UN MECÁNICO LO PERDIÓ TODO POR SALVAR A UNA NIÑA. PERO AL DÍA SIGUIENTE, 5 COCHES DE LUJO RODEARON SU CASA.

—¿Y eso es problema mío? ¿O tuyo? —dijo Héctor con una frialdad que helaba la sangre—. Tienes tres esperando. El dueño del Mercedes viene en veinte minutos. Si te vas ahora, dejas el trabajo tirado.

—¡Es una vida, Héctor! —bramó Rodrigo, perdiendo por primera vez el “Don”. La desesperación le daba valentía—. ¡Es una niña! ¡Podría ser su hija o la mía!

—No es mi hija. Y no me pagas para ser samaritano —Héctor se acercó hasta quedar a un metro de él—. Escúchame bien, Rodrigo. Si te subes a esa furgoneta y sales de mi taller en horario laboral, no te molestes en volver. Estás despedido. Y me aseguraré de que no encuentres trabajo ni cambiando ruedas de bicicleta en todo Madrid. Te hundiré.

El mundo se detuvo. Rodrigo miró a Héctor, vio la maldad pura en sus ojos, la total ausencia de empatía. Luego bajó la vista hacia la niña. Sus pestañas largas, su carita inocente distorsionada por la falta de oxígeno. Pensó en sus hijos. Pensó en la hipoteca. Pensó en el hambre.

El miedo le atenazó el estómago. Si se iba, lo perdía todo.
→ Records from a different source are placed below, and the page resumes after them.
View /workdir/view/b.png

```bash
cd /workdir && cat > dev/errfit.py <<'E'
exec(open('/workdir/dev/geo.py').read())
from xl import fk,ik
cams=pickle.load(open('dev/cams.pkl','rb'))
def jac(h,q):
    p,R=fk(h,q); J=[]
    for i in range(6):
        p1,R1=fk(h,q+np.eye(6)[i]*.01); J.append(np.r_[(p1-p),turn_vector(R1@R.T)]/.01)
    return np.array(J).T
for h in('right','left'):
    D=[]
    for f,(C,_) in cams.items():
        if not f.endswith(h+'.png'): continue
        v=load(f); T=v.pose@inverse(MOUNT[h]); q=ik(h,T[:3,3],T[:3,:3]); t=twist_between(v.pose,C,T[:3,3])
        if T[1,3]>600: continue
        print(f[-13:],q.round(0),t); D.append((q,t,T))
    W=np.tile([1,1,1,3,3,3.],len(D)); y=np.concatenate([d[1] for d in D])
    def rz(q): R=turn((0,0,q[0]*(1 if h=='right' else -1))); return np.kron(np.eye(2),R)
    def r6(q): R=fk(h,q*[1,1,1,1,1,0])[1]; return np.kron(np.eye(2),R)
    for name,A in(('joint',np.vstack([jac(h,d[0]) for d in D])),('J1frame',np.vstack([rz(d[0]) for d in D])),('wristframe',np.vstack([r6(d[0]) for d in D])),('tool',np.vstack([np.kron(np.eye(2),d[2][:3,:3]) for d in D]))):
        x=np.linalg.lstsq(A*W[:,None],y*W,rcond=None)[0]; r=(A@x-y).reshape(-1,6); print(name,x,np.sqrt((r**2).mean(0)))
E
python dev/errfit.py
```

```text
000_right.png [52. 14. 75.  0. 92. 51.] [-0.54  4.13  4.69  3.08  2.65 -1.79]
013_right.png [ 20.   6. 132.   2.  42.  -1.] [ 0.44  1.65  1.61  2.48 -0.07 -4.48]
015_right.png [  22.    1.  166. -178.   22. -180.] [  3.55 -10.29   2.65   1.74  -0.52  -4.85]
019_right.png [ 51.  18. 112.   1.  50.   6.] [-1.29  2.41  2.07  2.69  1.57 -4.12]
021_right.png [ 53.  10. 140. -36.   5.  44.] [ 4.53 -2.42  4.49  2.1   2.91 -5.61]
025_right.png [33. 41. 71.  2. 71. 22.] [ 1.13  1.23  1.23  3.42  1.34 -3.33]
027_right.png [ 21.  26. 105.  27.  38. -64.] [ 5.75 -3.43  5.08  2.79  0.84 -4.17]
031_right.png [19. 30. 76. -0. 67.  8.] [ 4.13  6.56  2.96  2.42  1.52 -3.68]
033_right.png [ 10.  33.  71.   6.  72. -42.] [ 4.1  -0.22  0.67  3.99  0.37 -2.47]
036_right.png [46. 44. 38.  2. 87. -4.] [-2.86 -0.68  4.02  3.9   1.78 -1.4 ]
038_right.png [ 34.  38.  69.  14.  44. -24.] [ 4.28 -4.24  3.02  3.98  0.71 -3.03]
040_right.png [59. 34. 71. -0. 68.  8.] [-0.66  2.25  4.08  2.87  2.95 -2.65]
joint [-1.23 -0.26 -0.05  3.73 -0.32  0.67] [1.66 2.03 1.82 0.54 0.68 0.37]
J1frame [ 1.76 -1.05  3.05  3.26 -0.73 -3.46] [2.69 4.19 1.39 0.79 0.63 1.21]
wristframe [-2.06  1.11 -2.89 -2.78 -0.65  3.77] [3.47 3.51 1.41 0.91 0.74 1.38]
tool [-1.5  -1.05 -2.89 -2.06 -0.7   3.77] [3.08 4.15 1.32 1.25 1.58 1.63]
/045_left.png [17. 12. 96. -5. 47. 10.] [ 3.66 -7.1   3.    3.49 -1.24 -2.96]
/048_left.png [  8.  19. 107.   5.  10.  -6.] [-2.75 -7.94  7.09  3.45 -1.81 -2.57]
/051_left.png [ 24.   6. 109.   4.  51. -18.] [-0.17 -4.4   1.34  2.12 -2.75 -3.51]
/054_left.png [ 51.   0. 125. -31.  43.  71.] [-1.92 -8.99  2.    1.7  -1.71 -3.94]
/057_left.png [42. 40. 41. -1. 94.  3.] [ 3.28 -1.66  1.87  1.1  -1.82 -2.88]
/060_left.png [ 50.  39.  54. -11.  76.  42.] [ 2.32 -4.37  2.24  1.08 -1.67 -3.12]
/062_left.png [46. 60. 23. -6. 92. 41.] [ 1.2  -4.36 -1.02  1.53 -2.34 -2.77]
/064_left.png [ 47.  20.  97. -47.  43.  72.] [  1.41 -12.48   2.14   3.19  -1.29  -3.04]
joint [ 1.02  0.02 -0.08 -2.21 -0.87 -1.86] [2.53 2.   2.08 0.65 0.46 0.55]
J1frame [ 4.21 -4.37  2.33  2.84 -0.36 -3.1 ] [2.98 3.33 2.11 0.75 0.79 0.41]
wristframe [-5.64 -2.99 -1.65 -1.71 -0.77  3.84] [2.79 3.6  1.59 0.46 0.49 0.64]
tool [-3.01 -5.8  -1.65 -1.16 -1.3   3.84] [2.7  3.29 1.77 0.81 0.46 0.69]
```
La seguridad, el sueldo, el futuro de su familia.

Pero entonces sintió un espasmo en el cuerpo de la pequeña. Un suspiro agónico.

Rodrigo levantó la vista, y sus ojos, normalmente dóciles, ardieron con un fuego que Héctor nunca había visto.

—Pues fírmeme el finiquito, desgraciado —dijo Rodrigo con voz firme y grave—. Porque prefiero morir de hambre con la conciencia tranquila que ser un miserable como usted.

Sin esperar respuesta, abrió la puerta de la furgoneta, depositó a la niña con cuidado en el asiento, la aseguró con el cinturón como pudo, y corrió al lado del conductor. Arrancó el motor, que rugió con un sonido asmático, y salió quemando rueda, dejando a Héctor Villaseñor gritando insultos en una nube de polvo y humo.

La M-40 era una trampa mortal a esa hora. El tráfico de Madrid es famoso por su densidad, y esa tarde no era la excepción. Rodrigo conducía con una mano en el volante y la otra sosteniendo la cabeza de la niña para que no se golpeara con los bandazos.